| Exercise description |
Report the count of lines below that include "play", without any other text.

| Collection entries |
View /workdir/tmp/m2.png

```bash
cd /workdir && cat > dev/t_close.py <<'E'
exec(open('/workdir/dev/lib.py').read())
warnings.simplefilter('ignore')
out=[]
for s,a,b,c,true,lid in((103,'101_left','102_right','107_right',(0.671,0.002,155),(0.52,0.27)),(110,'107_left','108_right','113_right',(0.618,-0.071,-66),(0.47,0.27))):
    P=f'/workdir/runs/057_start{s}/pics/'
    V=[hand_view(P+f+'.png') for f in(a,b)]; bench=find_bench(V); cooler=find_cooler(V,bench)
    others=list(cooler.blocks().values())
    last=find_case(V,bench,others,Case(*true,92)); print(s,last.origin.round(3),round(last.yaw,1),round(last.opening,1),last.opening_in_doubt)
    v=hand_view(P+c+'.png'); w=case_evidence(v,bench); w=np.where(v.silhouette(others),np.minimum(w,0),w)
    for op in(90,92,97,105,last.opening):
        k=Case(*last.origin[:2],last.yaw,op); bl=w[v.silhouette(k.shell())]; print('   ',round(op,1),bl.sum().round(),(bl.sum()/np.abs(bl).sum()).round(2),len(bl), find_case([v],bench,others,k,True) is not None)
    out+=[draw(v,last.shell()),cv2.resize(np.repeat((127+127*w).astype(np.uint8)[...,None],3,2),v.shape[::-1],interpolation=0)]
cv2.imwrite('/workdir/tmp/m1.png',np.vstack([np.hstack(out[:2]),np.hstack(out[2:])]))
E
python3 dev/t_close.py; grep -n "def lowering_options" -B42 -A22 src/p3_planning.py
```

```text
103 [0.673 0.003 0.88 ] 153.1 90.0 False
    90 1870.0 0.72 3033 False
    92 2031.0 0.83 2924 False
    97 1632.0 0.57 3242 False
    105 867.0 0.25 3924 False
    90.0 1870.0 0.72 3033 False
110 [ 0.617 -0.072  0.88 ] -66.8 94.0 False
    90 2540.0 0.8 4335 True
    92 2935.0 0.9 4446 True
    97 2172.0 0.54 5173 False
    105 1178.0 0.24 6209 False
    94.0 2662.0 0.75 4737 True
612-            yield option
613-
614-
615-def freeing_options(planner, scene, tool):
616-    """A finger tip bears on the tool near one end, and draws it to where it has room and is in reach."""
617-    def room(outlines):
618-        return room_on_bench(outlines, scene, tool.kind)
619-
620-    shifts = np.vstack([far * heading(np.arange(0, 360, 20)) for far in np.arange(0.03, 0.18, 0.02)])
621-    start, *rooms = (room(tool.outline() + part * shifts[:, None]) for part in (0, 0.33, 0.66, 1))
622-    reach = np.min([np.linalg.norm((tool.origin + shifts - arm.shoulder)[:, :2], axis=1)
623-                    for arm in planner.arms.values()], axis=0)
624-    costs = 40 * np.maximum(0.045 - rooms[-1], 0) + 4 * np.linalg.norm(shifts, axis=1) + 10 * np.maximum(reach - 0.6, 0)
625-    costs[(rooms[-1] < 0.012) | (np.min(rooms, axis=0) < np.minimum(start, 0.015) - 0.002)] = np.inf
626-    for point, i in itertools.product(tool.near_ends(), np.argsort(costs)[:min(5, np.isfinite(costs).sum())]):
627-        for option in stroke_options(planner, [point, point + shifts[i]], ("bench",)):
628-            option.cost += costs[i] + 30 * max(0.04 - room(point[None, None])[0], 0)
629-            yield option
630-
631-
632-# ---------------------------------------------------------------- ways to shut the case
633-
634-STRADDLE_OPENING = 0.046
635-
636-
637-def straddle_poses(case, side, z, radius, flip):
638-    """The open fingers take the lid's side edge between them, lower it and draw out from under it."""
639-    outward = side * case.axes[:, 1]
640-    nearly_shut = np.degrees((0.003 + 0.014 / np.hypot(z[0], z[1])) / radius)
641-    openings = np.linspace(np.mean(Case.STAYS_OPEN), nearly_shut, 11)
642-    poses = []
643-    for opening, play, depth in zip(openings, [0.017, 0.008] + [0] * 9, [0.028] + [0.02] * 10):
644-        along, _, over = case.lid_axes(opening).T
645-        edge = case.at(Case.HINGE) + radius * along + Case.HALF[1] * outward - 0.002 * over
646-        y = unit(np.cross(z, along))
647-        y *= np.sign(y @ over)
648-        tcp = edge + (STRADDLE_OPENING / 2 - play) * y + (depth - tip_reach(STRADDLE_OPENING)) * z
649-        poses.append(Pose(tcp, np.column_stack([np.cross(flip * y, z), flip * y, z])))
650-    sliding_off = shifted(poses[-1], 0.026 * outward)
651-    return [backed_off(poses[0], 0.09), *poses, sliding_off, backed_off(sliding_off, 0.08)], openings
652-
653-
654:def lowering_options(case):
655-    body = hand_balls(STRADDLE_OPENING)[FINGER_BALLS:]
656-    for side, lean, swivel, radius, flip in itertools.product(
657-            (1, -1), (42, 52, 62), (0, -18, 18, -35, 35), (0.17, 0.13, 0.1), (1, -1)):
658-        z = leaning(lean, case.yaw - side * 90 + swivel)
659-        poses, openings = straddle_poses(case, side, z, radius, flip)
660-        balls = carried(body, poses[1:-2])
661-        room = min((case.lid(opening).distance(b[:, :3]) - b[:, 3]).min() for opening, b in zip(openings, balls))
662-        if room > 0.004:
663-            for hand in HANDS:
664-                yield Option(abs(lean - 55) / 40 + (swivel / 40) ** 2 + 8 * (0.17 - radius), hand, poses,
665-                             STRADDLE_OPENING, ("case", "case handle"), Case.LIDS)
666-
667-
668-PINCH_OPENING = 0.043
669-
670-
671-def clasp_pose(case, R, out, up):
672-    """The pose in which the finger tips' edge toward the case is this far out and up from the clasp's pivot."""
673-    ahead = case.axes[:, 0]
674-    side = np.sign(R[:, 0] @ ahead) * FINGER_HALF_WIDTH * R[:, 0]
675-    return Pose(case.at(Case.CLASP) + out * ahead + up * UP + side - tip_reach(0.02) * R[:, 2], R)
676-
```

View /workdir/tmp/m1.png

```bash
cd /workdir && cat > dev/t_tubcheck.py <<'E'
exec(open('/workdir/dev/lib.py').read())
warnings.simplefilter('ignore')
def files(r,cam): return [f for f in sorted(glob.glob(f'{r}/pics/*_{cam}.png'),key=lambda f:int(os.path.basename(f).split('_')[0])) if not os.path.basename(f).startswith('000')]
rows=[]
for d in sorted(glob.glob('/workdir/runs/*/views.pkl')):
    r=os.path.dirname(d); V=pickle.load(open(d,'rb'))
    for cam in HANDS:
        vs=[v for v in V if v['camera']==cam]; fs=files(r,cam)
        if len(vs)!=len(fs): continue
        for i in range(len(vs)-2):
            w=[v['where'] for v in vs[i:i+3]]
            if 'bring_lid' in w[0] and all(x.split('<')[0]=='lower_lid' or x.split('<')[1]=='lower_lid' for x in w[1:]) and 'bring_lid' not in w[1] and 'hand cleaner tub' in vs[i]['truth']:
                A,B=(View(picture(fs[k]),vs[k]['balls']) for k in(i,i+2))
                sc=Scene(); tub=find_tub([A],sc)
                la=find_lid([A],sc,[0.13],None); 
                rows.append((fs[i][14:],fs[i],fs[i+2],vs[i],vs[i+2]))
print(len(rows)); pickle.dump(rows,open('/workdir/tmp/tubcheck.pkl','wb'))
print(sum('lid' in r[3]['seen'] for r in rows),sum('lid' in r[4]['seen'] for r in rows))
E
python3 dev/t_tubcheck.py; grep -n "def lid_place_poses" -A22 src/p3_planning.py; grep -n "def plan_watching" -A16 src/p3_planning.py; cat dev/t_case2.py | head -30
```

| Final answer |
2